Wissenschaftliches Zeichnen
Die Geschichte der Naturwissenschaften ist bis ins 20. Jahrhundert hinein untrennbar mit der Geschichte des Zeichnens und damit des Zeichenbuchs verbunden. So wurden seit Jahrhunderten komplizierte Theoriebildungen in Form von Graphiken veranschaulicht.
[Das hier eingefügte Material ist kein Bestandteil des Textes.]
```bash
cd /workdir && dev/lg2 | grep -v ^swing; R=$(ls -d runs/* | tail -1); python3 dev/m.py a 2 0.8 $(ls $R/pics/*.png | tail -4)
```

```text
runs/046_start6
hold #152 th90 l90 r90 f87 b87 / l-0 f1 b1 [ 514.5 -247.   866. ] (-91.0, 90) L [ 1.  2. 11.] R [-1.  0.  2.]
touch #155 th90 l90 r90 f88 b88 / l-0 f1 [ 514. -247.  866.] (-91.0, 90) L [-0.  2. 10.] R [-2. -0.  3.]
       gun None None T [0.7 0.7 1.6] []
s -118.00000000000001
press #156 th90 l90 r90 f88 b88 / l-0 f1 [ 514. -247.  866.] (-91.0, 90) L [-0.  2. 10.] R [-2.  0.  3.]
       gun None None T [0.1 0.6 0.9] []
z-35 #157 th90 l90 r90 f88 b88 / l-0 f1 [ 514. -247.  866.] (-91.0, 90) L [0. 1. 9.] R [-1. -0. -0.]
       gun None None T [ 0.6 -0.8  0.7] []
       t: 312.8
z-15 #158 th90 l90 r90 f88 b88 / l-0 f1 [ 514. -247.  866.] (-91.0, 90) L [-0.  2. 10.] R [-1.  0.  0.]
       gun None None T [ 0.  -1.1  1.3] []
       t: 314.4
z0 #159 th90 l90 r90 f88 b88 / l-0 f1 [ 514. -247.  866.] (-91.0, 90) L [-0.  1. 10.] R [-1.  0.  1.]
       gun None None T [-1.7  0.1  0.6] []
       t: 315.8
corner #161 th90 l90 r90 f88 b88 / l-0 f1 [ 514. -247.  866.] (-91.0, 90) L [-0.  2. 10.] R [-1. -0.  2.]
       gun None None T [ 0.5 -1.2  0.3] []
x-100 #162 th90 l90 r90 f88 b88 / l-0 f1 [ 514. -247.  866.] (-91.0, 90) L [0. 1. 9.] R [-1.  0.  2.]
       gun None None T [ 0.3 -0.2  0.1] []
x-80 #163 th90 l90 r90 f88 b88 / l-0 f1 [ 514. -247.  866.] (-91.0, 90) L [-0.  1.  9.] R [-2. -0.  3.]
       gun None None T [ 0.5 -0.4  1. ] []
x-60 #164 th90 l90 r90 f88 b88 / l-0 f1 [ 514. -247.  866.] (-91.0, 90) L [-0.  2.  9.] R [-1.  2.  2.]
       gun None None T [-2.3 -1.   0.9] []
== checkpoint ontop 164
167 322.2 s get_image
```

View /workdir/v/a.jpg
Außerdem war die Zeichnung das wichtigste Medium des Naturstudiums, da sie die Möglichkeit bot, Bestandteile der vielfältigen Natur wie etwa Pflanzen oder Tiere zu isolieren, zu untersuchen und schließlich in eine künstliche Ordnungsstruktur zu überführen. Darüber hinaus versprach man sich von der Praxis des Zeichnens und der damit verbundenen Notwendigkeit des genauen Beobachtens auch die Ausbildung des Auges zu einem differenzierenden, analytisch agierenden Sinnesorgan.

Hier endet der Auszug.